2009 airliner crash probe only told half story: Report
WASHINGTON-Anadolu Agency
The 2009 crash of a Boeing jetliner operated by Turkish Airlines bears uncanny similarities to the crashes of two Boeing aircraft last year that left 346 people dead and forced the American aerospace titan to ground an entire fleet.
The crash of a Boeing 737 NG, or Next Generation, Max airplane near Amsterdam and the crashes of the 2019 flights in Indonesia and Ethiopia all included the failure of a single sensor that led to cascading computer errors, according to a review obtained by the New York Times.
Boeing also failed to provide pilots with information that could have been critical to preventing the tragedies.
The 2009 crash “represents such a sentinel event that was never taken seriously,” Sidney Dekker, an aviation safety expert who was commissioned by the Dutch Safety Board to analyze the crash, told the newspaper.
Dekker's review pointed the finger squarely at Boeing who he said sought to shield its "design shortcomings," by seeking to place blame on the pilots who it said should have been more attentive.
Dekker's findings went unpublished by the Dutch Safety Board, which either erased or "amended" its findings in the face of pushback from an American team that included Boeing representatives and U.S. safety officials.
Turkish Airlines Flight 1951 crashed on approach to Amsterdam's main international airport. The pilots were asked by air traffic control to carry out a difficult landing maneuver that included slowing the aircraft while descending more quickly than would be typical.
The pilots had not yet completed their landing checklist, and should have circled around for another approach in-line with airline procedure, according to the Times, which also noted that violations were "commonplace" at the airport.
But in carrying out the landing maneuver the aircraft had slowed too much, setting off shaking in the pilots' controls stick that warned the plane would quickly stall. One pilot then pushed the throttle forward to gain speed, but the computer commanded the engine idle as soon as he let go.
The captain then disabled autothrottle, and sought to increase thrust to maximum, but the effort came too late and the plane quickly plunged into a field less than a mile from its destination, killing all three pilots, a crew member and five passengers.
The Dutch investigators determined a faulty sensor erroneously thought the plane was able to land, and set the plane to idle.

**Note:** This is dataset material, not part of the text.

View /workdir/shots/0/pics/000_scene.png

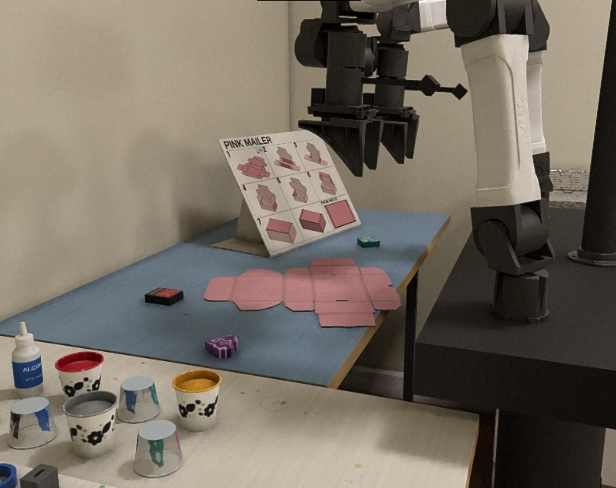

The autothrottle had acted normally for 70 seconds, according to the Times, drawing down the plane's speed on approach, but the pilots failed to notice that it continued to slow after reaching target speed.
The Dutch investigators determined the pilots were preoccupied with the landing checklist at that time.
Dekker's report "acknowledged fatal mistakes by the Turkish Airlines pilots in his 129-page study," but also found significant responsibility with Boeing that was played down in the final report by Dutch authorities, the newspaper said.
Among Boeing's faults was the computer system's reliance on just one of two sensors to measure altitude, and the company's decision to exclude important information from the aircraft operations manual, which hindered the Turkish Airlines pilots.
The 737 NG has two sets of sensors and computers, one on the left side of the aircraft, and one on the right, with only one being in control most of the
time. The pilots recognized the inaccurate altitude readings, noting that they were coming from the left sensor, and would have concluded that did not matter because the autothrottle would have been getting the correct information from the right, according to Dekker's findings.
But the pilots could not have known the computer that controlled engine thrust always relied on the left sensor as it was nowhere in Boeing's pilot manual, Dekker found.
“I'm pretty sure none or almost none of the 737 pilots knew that,” Erik van der Lely, a 737 NG pilot who studied under Dekker, told the Times.
In the 2019 737 Max crashes Boeing had also not given pilots critical information on an automated system that was a factor in the catastrophes.
“It's really easy to blame it on the dead pilots and say it has nothing to do with our improperly designed system,” Shawn Pruchnicki, a professor at Ohio State who has experience in investigating accidents, told the New York Times.
"It just gets frustrating because we keep having the same types of accidents.”